The National Association of College and University Attorneys (NACUA) stirred controversy last year by publishing advice from a prominent law firm on ways colleges and universities can protect themselves against increasingly numerous and complex lawsuits filed by students involved in campus sexual misconduct hearings. The 18-page article, “Between a Rock and a Hard Place: A Discussion of Issues that Frequently Arise in Sexual Misconduct-Related Litigation against Colleges and Universities,” was written by five attorneys at the Richmond-based McGuireWoods law firm and published as part of the association’s NACUA Notes series of topical papers giving brief summaries of legal issues.
Risks to Schools of Conducting Sexual Misconduct-Related Litigation
After admitting that the growing number of lawsuits brought against colleges and universities, both by students making accusations of sexual misconduct and by students targeted by such allegations, represents a “legal and political minefield,” the article sketched some frequently litigated issues – on the one hand, accusations schools had discouraged students from filing complaints, failed to investigate adequately or impose appropriate punishments, or complaints by accused students that school disciplinary proceedings or sanctions were unwarranted or unfair. (Since 2014, the article notes, so-called “reverse Title IX” lawsuits by accused students challenging school disciplinary proceedings have outnumbered lawsuits by students claiming a school failed to take their accusations seriously.
Guidance from the federal Department of Education’s Office of Civil Rights, which can investigate and enforce sex-discrimination complaints under Title IX against federally-assisted schools, may not provide a reliable gauge for how schools should evaluate their potential Title IX liability in private litigation, the article further cautions. So they advise schools to eye every sexual misconduct allegation as potentially bringing lawsuits their way. It also encourages school counsel to engage in early planning and strategic thinking to place the institution in the best possible position if sued either by the claimed student victim of harassment or assault, or by the alleged student perpetrator.

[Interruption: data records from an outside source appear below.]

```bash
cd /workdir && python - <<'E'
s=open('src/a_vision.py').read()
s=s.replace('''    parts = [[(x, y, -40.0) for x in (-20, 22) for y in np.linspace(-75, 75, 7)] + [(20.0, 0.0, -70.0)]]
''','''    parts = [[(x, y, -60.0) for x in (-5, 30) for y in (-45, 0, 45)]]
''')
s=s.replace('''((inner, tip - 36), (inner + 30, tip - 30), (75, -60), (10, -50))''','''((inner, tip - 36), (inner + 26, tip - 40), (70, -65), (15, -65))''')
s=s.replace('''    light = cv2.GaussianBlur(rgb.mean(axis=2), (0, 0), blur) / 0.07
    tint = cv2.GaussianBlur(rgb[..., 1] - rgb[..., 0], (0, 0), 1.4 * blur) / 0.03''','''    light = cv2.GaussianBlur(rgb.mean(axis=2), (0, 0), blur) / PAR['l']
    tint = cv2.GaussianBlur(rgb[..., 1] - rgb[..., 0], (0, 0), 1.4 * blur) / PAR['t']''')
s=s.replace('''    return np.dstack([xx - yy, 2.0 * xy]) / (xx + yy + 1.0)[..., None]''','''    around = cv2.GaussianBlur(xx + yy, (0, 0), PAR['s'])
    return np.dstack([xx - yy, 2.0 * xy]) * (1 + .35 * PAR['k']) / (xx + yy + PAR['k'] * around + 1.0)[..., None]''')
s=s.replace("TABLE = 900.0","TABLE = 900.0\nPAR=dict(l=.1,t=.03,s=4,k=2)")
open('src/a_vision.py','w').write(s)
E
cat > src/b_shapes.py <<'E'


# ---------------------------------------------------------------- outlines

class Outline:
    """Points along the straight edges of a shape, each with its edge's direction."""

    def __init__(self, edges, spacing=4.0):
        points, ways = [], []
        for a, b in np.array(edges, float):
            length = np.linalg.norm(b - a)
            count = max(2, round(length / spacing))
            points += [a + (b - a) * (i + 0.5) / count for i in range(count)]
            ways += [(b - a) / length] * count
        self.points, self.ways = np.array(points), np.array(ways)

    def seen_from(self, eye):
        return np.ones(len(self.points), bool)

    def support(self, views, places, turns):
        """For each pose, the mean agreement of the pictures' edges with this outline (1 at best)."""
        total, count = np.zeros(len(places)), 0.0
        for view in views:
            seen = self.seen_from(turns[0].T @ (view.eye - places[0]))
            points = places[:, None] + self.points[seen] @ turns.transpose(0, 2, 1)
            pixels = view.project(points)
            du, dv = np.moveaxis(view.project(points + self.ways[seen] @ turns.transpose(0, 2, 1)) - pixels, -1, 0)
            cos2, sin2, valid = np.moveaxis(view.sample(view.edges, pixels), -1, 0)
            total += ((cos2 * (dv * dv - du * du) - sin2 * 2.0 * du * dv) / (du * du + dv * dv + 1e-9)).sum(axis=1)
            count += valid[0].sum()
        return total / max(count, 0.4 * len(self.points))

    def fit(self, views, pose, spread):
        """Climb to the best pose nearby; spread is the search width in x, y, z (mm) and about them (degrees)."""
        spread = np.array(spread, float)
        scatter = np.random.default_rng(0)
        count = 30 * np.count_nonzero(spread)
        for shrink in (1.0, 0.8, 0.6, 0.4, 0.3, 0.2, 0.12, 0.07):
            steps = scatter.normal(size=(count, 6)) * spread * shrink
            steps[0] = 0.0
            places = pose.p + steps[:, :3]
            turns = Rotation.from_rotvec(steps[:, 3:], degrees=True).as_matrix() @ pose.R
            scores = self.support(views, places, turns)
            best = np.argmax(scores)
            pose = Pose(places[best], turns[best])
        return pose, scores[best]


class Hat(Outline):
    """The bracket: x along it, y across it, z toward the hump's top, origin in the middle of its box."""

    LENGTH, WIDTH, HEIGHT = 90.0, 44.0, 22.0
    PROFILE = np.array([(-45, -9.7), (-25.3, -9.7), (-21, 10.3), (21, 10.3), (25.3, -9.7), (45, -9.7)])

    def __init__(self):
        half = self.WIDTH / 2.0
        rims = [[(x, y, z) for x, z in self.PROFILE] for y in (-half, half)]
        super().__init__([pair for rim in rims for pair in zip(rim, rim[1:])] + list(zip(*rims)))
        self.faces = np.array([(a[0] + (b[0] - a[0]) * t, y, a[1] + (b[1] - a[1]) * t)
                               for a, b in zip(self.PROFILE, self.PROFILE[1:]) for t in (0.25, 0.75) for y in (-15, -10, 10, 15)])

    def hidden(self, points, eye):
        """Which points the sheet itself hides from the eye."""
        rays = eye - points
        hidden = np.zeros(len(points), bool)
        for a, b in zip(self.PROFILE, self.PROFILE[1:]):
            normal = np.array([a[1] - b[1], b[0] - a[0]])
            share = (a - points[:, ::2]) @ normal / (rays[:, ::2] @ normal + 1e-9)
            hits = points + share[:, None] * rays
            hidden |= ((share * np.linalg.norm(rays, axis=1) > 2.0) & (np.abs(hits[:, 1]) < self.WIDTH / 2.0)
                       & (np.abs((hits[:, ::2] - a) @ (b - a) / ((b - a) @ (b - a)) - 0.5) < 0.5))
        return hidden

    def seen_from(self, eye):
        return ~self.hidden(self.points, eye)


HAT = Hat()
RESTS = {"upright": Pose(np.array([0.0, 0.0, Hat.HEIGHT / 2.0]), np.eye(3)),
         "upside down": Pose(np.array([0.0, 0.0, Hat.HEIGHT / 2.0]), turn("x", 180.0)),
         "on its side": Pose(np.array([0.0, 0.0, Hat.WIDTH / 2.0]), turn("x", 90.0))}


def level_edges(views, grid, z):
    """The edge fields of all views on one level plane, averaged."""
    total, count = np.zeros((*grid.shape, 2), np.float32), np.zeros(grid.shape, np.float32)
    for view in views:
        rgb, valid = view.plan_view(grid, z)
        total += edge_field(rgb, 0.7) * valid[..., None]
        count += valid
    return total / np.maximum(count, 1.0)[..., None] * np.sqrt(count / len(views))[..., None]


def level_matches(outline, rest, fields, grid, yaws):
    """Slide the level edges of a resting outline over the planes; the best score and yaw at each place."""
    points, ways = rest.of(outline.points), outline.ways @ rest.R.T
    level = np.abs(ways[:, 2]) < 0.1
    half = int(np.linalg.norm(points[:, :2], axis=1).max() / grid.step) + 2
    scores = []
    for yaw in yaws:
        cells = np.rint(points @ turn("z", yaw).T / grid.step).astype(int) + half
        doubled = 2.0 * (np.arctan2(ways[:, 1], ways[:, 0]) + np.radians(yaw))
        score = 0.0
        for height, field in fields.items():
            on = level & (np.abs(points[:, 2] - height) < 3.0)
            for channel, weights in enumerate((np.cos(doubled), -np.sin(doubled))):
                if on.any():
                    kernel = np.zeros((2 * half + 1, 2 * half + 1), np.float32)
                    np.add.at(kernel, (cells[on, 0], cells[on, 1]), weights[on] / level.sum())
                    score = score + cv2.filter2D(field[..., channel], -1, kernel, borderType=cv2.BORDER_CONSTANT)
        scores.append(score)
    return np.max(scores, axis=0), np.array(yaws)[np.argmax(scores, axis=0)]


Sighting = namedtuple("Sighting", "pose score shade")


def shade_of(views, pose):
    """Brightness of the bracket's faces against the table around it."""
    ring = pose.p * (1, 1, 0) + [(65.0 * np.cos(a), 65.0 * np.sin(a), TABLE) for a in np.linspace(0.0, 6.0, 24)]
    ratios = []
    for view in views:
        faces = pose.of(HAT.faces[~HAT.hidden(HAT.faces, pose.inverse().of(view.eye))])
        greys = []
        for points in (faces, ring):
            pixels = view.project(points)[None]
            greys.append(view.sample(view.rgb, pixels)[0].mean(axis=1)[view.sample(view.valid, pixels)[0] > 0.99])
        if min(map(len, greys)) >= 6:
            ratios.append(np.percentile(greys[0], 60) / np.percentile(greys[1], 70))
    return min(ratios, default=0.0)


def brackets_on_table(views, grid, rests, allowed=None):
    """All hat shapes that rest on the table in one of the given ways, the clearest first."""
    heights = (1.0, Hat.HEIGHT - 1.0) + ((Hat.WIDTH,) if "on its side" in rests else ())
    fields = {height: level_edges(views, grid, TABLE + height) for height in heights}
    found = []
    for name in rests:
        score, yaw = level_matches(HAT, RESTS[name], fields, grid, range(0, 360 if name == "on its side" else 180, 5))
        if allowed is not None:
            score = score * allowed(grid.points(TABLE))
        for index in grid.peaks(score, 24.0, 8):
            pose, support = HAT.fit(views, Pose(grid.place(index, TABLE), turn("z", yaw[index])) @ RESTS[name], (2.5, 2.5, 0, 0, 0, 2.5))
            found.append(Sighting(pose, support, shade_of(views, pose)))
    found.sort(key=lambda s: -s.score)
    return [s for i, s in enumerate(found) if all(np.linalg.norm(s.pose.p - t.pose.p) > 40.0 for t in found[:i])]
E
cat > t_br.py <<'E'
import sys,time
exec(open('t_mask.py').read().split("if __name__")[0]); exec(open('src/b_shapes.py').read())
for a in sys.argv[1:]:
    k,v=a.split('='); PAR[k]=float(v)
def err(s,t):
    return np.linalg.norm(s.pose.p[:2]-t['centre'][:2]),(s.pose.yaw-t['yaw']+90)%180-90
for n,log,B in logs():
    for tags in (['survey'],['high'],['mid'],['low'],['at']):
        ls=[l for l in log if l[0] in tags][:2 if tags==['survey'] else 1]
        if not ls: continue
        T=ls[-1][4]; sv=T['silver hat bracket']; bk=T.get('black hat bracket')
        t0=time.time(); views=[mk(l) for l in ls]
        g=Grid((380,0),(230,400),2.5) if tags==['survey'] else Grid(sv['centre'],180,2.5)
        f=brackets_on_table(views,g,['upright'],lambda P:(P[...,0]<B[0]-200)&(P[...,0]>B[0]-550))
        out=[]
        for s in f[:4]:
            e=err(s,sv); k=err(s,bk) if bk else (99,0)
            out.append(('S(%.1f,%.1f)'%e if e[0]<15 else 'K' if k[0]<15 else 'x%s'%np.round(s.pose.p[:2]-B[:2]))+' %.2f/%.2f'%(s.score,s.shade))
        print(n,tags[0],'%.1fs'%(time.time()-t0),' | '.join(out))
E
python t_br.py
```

The most controversial element of the advice came in its discussion of document preservation. While it will be important for schools’ ability to defend against litigation to have clear and well-documented policies for complying with Title IX requirements and spelling out procedures for dealing with student complaints, the advice paper also urged senior administrators and general counsel carefully to consider destroying early “preliminary and personal documents,” possibly including emails, pre-investigation staff notes, notes made during disciplinary hearings, and report drafts – which, it notes, could “prove very useful” to attorneys who may later sue the school – and instead keep just a “master list” of official proceedings, completed reports, and outcome documents offering a “single, consistent record” free of contradictions that might be found in earlier e-mails, notes and documents.
That suggestion drew fire from some as a ploy likely to be both unethical and ineffective. One commenter likened the suggestion to advising police they should hide evidence suggesting they had arrested the wrong suspect for a crime. Others noted the recommended document purge might run counter to retention policies, particularly at publicly-funded schools, or draw sanctions if the case went before a judge. Eventually, NACUA noted the policy was merely a suggestion by the article’s authors, and not endorsed by the association.